The truth is you’re already hearing Will Hoge on mainstream country radio, you’re just hearing his songs being sung by others. Hoge is one of those songwriters that has been right on the brink of breaking through for 15 years, but has always just been one important puzzle piece away. Eli Young Band had a #1 hit last year with Will’s song “Even If It Breaks Your Heart,” and at the time the songwriter didn’t even have a publishing deal. Recently Lady Antebellum recorded his song “Better Off Now.”

Will is now signed to BMG Nashville as a songwriter, and has been signed as a performer to Atlantic Records and Rykodisc in the past. Though Will has struggled to find the exact right opportunity to take his music to the next level, he is a battle-tested performer, a proven songwriter with commercially-viable material, and an artist the industry is familiar with that could immediately step in amongst country music’s mainstream men and bring more substance to the format, open up new themes, and hopefully challenge other male performers and writers to release more formidable material.


Whitey Morgan

Whitey Morgan and his band The 78′s are the authentic, modern-day extension of country music’s true Outlaw country movement. It doesn’t get more hard country and honky tonk than this. Music Row’s batch of fake Outlaws will only be able to go so far before the American public wakes up to the fact they’ve been sold a bill of goods. Whitey Morgan is country music’s “new Outlaw” for the long haul.




Evan Felker & the Turnpike Troubadours

With Evan Felker and the Turnpike Troubadours, the question is not if, but when. You may not be able to find a better example of a songwriter that can bring true country substance yet still find appeal with the masses. Like Hootie taking Old Crow’s “Wagon Wheel” to #1, Felker songs like “Every Girl” “7 & 7″ and “Good Lord, Lorrie” are just screaming to be cut by a bigger name, letting the rest of the world know what a treasure the Texoma region has in this young and exciting band. The hardest thing for a Red Dirt / Texas country band to do is make that transition from regional stars to national recognition, and to do it without streaking their hair with highlights or releasing songs with obviously aims at radio success. The next couple of years are very critical for this band, but if Nashville had any sense, they’d hop on the Turnpike Troubadours bandwagon now.




John Fullbright

A former Turnpike Troubadour himself, and a former member of the Mike McClure band, John Fullbright became a serious force in the music world when he released his critically-acclaimed From The Ground Up album last year that rose all the way to winning the young man from Bearden, Oklahoma a Grammy nomination for Best Americana Album. Isn’t it just like Americana to snatch up all of country’s promising male talent? But with the strength of his songs, John Fullbright could find a home in both country and Americana if he wished. At only 25-years-old (it’s his birthday today), the sky’s the limit for this emerging talent.

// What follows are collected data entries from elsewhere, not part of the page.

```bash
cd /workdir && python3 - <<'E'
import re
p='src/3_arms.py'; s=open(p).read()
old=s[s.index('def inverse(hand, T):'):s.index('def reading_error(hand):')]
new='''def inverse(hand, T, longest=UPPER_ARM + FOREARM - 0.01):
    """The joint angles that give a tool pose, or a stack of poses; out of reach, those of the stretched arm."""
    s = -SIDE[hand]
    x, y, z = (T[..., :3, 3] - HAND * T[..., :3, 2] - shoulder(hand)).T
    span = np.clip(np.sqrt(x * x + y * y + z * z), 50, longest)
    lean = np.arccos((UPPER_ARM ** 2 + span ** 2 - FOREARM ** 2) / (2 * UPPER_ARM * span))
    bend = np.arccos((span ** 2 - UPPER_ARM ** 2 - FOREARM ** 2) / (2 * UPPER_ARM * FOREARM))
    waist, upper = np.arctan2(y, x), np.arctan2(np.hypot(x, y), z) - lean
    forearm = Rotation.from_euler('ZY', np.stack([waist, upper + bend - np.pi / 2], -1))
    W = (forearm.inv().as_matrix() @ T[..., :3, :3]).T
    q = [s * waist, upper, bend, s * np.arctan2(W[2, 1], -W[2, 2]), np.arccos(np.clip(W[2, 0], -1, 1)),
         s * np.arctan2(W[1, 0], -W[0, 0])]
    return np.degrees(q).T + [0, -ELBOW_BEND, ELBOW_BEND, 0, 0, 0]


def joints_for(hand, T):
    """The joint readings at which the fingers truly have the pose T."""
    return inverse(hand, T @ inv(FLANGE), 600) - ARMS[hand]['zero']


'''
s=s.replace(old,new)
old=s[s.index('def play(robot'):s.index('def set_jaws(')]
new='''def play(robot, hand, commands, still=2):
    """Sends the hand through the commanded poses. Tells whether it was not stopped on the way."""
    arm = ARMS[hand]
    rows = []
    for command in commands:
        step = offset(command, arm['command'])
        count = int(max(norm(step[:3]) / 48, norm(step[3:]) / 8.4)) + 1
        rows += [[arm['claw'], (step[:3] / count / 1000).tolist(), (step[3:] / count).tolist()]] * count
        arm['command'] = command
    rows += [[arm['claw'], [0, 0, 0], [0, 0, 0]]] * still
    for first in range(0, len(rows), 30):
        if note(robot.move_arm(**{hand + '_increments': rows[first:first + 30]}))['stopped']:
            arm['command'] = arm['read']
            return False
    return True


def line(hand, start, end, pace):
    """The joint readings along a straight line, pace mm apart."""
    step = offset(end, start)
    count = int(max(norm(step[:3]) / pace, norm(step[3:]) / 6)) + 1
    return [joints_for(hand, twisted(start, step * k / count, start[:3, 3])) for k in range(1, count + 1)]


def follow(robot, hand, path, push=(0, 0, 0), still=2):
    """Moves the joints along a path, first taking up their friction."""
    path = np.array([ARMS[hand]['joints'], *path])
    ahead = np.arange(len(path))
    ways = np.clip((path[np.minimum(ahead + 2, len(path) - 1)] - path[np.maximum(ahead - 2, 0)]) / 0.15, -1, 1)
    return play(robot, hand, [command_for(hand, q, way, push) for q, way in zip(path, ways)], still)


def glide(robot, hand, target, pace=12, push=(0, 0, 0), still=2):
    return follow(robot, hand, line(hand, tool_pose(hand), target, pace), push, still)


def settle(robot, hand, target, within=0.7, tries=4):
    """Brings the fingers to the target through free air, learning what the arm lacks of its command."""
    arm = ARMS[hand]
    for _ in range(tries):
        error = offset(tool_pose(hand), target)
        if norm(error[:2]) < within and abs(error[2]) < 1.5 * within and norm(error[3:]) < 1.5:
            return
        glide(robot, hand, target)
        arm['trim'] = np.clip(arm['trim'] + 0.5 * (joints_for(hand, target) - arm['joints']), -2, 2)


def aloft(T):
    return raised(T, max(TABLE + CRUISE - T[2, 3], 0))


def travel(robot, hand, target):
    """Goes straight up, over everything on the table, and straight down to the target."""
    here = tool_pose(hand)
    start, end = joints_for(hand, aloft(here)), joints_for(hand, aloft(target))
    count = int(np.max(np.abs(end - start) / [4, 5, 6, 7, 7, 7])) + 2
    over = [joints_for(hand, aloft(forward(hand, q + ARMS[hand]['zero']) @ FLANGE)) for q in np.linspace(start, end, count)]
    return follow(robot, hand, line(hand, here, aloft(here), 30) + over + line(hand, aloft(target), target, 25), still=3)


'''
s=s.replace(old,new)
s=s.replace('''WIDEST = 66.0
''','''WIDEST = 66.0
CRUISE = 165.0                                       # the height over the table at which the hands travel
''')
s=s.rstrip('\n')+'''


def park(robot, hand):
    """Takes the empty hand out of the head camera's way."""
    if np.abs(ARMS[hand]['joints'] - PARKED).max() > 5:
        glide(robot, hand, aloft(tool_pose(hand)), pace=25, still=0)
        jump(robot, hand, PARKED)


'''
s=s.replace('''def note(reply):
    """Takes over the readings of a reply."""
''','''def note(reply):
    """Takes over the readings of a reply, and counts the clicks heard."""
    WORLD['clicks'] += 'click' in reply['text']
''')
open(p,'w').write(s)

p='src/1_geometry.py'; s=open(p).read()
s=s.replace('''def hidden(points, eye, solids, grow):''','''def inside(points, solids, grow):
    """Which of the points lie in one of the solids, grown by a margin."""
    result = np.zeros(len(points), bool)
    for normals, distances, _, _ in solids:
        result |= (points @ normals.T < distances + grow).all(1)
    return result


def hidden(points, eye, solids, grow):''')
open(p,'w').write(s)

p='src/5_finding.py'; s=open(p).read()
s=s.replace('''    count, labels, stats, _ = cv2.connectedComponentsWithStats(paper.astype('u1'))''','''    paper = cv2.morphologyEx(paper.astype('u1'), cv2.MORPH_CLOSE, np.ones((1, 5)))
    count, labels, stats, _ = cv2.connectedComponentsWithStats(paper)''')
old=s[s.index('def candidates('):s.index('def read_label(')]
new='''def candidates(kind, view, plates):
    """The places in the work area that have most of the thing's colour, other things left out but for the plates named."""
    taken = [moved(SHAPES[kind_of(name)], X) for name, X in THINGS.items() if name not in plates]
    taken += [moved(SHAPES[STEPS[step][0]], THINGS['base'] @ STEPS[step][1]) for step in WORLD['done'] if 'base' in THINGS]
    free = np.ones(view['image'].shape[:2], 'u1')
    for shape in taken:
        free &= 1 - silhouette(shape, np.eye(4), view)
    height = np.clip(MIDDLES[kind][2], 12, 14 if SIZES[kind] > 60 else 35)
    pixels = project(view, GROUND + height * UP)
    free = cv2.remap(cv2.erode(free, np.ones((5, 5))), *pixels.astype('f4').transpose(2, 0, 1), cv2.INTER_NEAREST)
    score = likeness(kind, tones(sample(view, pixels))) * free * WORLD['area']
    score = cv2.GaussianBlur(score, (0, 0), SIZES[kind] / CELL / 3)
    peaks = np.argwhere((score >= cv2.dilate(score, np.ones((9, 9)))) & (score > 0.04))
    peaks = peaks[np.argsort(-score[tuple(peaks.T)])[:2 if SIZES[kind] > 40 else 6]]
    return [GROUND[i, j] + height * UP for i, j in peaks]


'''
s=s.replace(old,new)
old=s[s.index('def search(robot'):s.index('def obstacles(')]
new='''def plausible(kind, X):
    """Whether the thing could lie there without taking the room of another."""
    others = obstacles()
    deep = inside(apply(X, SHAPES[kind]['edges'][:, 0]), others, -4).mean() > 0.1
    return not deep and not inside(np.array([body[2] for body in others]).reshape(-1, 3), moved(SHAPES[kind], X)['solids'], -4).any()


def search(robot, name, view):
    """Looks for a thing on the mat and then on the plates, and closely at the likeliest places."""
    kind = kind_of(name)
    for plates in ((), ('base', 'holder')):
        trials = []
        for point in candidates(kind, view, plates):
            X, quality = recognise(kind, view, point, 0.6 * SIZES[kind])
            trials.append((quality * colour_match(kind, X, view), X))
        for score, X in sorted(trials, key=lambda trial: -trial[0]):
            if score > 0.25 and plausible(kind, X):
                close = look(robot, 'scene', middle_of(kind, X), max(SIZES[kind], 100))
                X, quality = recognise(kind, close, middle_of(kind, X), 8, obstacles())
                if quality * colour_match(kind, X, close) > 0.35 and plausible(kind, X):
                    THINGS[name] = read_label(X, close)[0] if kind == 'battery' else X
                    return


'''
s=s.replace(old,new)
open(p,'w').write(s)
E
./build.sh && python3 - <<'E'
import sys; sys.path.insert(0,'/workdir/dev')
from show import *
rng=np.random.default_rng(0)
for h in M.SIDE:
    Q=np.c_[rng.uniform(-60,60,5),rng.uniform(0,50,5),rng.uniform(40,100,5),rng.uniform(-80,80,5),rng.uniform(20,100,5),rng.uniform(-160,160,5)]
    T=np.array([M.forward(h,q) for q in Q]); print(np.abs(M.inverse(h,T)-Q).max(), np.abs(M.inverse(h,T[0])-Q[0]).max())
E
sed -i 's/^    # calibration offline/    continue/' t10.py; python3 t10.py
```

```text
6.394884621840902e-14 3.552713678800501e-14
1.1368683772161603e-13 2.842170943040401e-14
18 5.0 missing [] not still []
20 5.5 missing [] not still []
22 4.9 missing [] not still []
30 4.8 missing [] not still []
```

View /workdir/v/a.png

Leroy Virgil & Hellbound Glory

Leroy and Hellbound Glory on the Rebel Soul Tour with Kid Rock
If you’re wondering where our generation’s Keith Whitley or Chris Ledoux is, look no further. Though Leroy will probably never play Nashville’s game, he’s got country music’s most formidable song catalog just waiting to be cherry picked and matched up with top-tier talent. In the meantime, Leroy and his band Hellbound Glory could be playing sold-out big club/theater shows and headlining grassroots festivals.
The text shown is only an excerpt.